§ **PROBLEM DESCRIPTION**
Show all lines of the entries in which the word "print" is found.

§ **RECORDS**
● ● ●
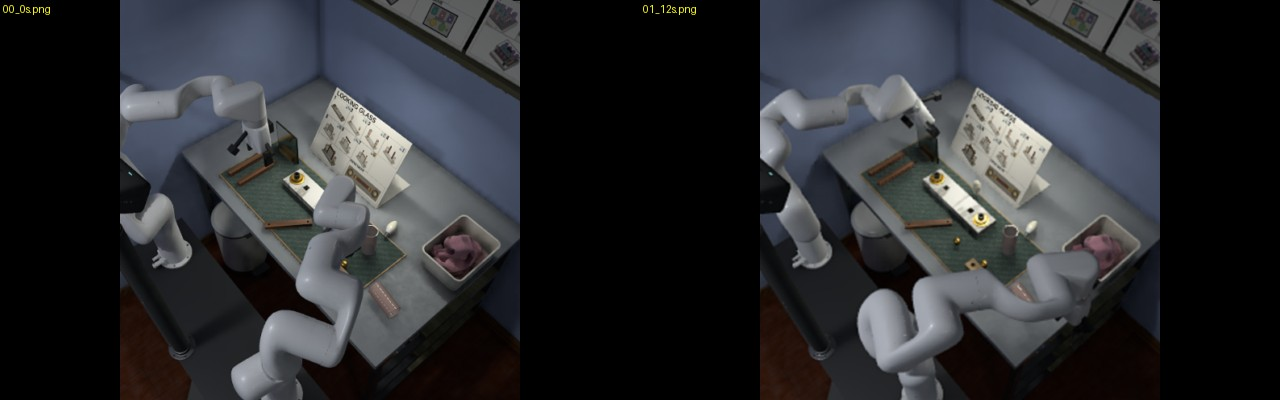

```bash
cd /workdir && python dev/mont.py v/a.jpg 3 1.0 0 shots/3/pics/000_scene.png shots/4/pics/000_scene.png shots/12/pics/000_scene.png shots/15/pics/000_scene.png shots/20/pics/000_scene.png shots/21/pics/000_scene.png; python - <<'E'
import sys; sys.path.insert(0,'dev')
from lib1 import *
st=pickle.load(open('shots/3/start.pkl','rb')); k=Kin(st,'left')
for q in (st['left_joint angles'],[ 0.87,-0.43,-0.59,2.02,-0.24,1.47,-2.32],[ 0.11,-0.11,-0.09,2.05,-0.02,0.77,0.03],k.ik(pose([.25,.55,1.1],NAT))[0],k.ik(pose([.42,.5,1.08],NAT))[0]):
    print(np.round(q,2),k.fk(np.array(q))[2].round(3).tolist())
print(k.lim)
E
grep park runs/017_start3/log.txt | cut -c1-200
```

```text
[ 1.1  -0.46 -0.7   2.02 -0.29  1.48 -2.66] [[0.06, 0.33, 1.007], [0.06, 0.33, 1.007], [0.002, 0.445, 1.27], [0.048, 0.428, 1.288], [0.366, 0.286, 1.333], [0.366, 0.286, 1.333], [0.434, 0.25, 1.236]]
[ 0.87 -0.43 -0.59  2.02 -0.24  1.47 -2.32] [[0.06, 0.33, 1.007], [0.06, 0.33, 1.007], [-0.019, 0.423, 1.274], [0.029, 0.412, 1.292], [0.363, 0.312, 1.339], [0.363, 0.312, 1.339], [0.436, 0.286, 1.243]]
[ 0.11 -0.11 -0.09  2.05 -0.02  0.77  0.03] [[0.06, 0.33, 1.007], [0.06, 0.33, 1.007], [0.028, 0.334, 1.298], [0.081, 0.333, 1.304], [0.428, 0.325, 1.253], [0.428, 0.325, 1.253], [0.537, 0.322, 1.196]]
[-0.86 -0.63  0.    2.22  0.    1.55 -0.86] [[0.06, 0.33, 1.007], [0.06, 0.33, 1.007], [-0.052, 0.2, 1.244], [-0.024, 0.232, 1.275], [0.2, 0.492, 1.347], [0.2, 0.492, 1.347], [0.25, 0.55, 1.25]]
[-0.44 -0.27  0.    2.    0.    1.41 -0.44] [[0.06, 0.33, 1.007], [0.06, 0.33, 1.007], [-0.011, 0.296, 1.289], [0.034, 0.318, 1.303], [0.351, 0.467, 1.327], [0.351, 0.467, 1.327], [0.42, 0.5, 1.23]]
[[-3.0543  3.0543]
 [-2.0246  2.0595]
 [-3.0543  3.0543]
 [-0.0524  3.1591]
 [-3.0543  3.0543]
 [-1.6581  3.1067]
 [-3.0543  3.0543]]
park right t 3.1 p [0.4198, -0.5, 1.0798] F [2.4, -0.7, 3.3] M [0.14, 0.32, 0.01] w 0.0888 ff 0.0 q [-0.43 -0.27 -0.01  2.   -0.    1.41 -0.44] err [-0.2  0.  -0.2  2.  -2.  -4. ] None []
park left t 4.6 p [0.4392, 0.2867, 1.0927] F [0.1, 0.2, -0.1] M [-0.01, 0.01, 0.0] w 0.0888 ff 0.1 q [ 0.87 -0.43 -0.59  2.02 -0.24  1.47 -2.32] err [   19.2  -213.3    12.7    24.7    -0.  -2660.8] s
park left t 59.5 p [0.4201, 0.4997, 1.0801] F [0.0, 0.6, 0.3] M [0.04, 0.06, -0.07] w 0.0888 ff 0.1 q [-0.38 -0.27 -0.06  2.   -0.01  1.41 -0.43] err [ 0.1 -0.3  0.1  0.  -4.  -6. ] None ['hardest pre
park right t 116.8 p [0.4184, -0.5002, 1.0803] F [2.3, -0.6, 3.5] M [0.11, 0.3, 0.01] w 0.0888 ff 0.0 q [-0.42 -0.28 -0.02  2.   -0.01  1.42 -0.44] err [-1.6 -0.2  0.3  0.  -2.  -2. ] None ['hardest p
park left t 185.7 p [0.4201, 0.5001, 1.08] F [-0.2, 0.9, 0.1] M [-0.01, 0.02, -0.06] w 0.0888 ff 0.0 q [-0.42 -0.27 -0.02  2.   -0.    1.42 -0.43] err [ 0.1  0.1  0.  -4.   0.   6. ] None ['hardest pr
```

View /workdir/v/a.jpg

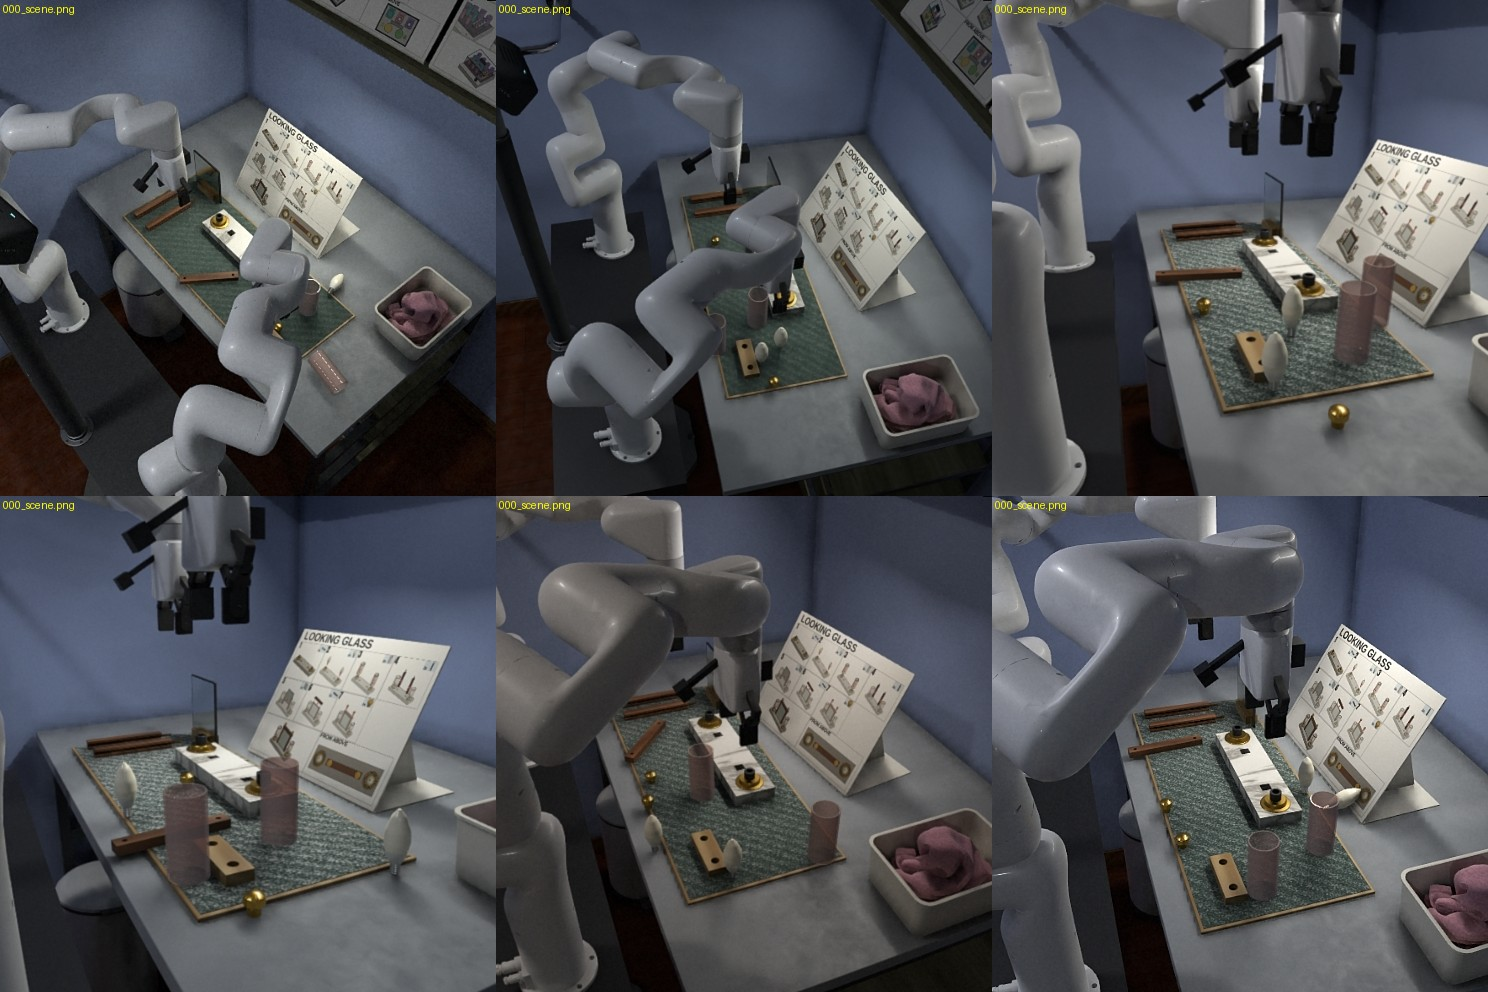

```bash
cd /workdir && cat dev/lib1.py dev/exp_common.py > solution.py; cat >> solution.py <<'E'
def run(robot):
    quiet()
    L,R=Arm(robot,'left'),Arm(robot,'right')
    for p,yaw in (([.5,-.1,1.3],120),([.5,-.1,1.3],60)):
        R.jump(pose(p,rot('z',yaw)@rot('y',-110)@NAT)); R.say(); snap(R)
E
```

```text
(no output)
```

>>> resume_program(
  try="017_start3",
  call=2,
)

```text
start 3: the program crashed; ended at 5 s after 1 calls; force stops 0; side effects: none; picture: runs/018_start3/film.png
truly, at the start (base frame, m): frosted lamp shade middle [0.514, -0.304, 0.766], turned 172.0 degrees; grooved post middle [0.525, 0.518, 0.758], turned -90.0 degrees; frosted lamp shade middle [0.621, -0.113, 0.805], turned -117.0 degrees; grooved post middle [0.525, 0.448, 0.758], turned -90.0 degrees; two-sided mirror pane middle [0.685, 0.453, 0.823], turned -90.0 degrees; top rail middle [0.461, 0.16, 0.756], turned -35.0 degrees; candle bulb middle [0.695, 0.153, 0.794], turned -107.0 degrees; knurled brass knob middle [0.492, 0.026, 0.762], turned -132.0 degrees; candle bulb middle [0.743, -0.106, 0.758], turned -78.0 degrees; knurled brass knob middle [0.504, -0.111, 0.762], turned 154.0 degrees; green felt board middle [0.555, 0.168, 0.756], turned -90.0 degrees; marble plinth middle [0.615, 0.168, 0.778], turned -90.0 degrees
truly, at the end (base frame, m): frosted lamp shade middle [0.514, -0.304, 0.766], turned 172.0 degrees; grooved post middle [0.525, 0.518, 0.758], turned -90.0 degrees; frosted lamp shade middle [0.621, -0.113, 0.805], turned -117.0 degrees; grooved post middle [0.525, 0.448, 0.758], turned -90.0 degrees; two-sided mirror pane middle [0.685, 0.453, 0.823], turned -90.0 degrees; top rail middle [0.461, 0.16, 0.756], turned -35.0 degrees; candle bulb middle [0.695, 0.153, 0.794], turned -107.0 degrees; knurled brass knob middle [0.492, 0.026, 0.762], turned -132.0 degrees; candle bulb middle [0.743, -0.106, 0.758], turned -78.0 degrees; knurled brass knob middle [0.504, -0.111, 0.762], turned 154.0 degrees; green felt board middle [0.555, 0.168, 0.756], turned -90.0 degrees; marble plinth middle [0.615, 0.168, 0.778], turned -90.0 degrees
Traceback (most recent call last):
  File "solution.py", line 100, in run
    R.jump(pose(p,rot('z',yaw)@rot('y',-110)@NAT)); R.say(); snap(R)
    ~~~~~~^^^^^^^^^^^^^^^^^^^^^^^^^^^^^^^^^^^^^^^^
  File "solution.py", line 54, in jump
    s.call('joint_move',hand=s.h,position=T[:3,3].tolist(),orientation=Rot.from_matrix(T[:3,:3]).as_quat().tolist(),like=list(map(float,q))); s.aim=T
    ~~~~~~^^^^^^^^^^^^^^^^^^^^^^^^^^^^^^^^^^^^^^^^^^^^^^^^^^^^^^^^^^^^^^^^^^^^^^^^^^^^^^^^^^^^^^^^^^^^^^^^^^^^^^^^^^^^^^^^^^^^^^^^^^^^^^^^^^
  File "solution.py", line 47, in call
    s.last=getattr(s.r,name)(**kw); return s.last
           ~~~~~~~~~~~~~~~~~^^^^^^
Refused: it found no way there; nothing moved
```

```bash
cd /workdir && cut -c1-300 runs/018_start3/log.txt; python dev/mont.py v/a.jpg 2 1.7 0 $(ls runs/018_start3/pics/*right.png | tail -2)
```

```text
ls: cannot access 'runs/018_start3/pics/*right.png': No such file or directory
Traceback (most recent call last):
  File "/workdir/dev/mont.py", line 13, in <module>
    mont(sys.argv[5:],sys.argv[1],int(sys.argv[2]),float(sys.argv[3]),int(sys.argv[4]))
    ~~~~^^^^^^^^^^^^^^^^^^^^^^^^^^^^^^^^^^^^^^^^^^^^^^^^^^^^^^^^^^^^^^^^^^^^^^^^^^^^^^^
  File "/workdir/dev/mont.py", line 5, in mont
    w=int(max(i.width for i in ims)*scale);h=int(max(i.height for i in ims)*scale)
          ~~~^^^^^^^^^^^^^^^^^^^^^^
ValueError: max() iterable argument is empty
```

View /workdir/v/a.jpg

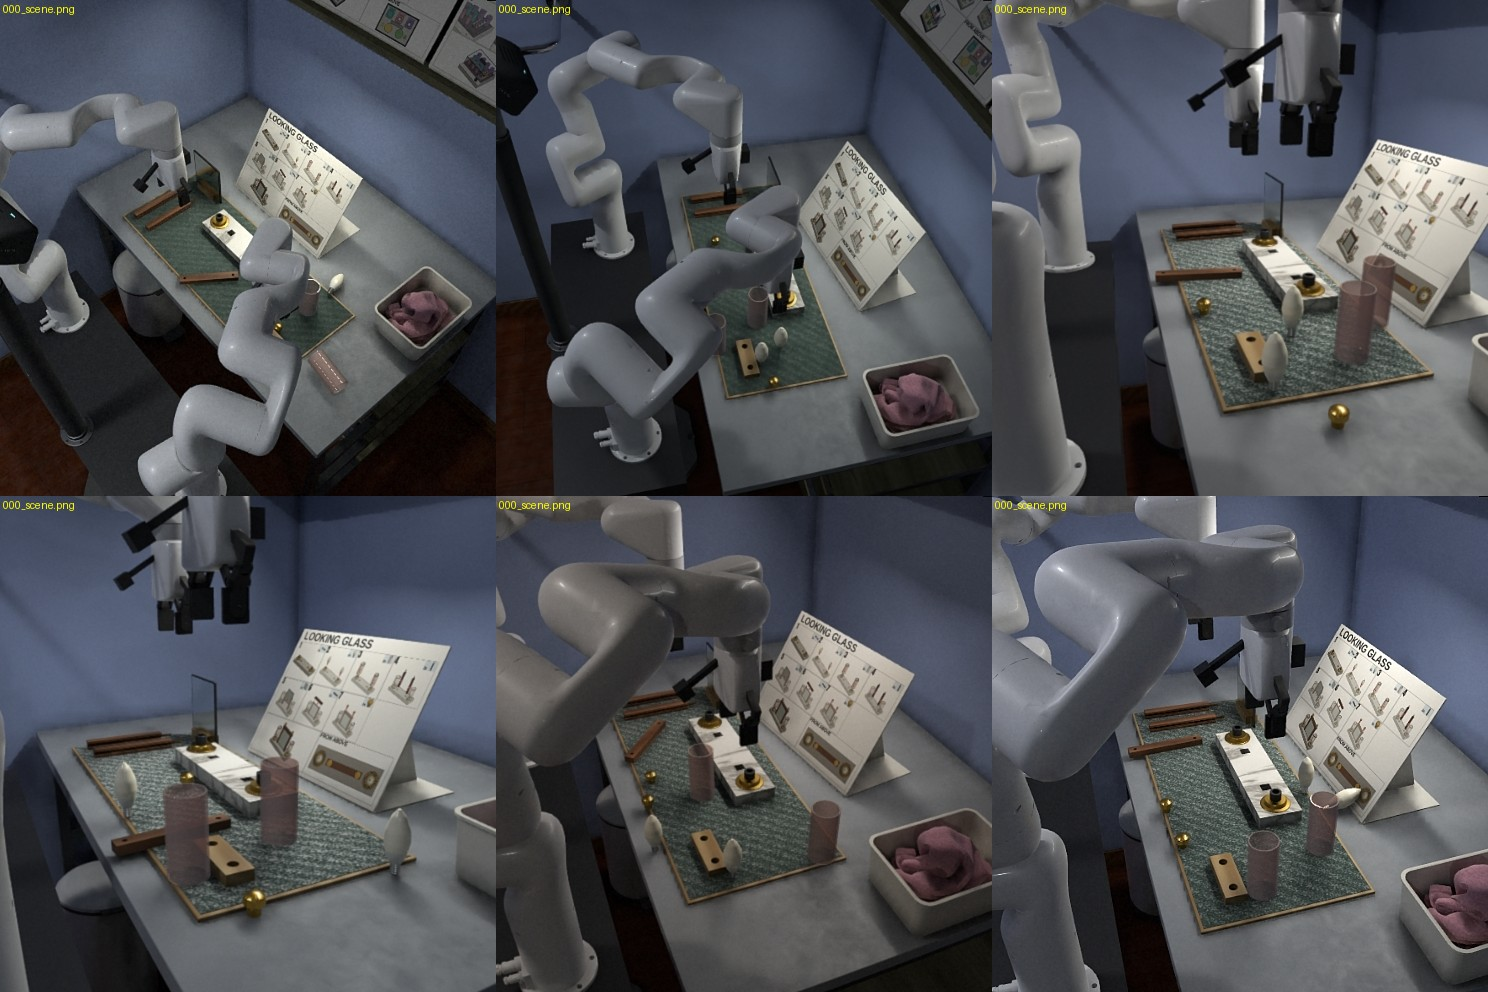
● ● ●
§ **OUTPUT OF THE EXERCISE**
    print(np.round(q,2),k.fk(np.array(q))[2].round(3).tolist())
print(k.lim)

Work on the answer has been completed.